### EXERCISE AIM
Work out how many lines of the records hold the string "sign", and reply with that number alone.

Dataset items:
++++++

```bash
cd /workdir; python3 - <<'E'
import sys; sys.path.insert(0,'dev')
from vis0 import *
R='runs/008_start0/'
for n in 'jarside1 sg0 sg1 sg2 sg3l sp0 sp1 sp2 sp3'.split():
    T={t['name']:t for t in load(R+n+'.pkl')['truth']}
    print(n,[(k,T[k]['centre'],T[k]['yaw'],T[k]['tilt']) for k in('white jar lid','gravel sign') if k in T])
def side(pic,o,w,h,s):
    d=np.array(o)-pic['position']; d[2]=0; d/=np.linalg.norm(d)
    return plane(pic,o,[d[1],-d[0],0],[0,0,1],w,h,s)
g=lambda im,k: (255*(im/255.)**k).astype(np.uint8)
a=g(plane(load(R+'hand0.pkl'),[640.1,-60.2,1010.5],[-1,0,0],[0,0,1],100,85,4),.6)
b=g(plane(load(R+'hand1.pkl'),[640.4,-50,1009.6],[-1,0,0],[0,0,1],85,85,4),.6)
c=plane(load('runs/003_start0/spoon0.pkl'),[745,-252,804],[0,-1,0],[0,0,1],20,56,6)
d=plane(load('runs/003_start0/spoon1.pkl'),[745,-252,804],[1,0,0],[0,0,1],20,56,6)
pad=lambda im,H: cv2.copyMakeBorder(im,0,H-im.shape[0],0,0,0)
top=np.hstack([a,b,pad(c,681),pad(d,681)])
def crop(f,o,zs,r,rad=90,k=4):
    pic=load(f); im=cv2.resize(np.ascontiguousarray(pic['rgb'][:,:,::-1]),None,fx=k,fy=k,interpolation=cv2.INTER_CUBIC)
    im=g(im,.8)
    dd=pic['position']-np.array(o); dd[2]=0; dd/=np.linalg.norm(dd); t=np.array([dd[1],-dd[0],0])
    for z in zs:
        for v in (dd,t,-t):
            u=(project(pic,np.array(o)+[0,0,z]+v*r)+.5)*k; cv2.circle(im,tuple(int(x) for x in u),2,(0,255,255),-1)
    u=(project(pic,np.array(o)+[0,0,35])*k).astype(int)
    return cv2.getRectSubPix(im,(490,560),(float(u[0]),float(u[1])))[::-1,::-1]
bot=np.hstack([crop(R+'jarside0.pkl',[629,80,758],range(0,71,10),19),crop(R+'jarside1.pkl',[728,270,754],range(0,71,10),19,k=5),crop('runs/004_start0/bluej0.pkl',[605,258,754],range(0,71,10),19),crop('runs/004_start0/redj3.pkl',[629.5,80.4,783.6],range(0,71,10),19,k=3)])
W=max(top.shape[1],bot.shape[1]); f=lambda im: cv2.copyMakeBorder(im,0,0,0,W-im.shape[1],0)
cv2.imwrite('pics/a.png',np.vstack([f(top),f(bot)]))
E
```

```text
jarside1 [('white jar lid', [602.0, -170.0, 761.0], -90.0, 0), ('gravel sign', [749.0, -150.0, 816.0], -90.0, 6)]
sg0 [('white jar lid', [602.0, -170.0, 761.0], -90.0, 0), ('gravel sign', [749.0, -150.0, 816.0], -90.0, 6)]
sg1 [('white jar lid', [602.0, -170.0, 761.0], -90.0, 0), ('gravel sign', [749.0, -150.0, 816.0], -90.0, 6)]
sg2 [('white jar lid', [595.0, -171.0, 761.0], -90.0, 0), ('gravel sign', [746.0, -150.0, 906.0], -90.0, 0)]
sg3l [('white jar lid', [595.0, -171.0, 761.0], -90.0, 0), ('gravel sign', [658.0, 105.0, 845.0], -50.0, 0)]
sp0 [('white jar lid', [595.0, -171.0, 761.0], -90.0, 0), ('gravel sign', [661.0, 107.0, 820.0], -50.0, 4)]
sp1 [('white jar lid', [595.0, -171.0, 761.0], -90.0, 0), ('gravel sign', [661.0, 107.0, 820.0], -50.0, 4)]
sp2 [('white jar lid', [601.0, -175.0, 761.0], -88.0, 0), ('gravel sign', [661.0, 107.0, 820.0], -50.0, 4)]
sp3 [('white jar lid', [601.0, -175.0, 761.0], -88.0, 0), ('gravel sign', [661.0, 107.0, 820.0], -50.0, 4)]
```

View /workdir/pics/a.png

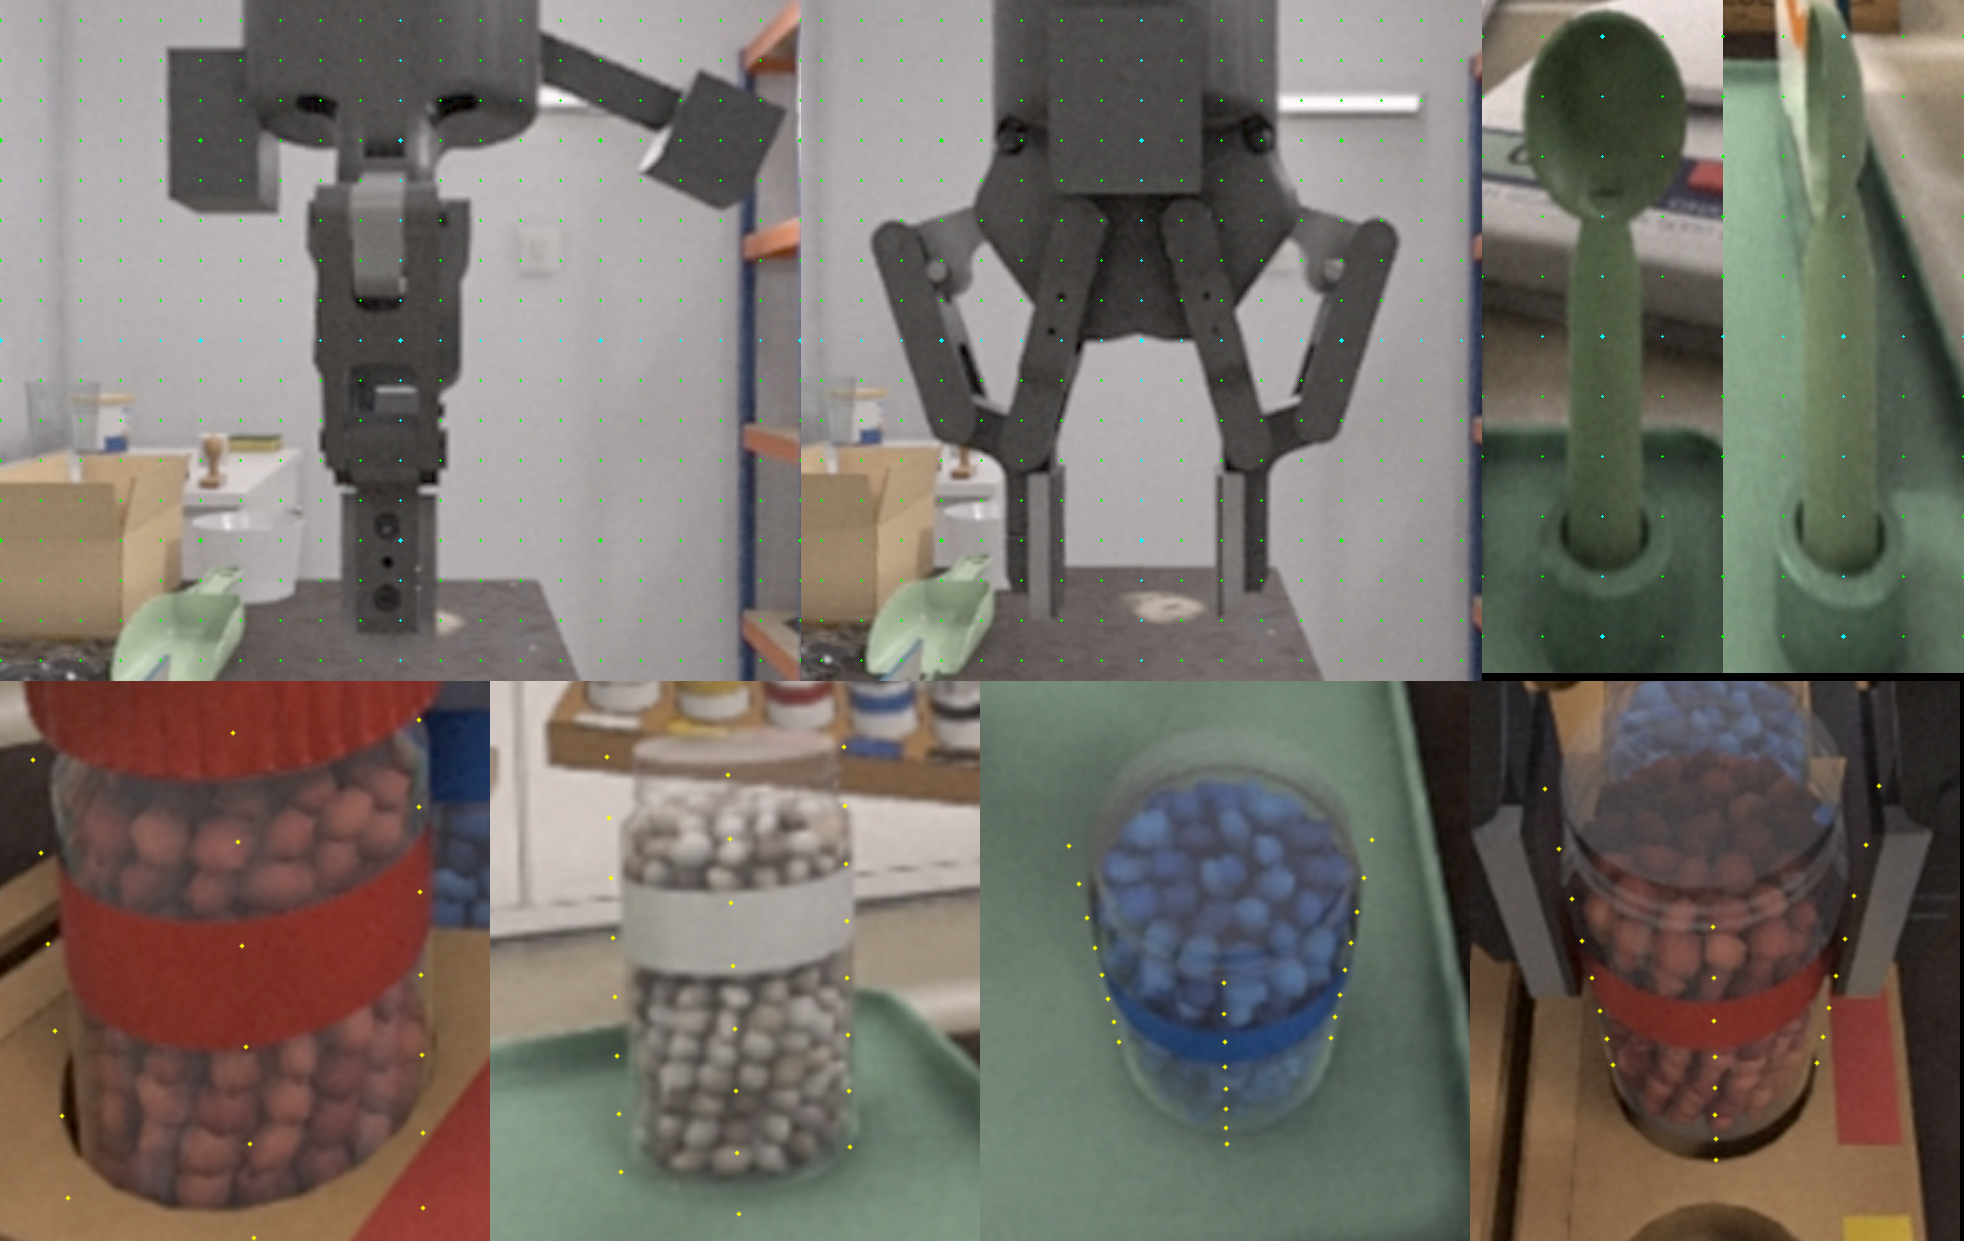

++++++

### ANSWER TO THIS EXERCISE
10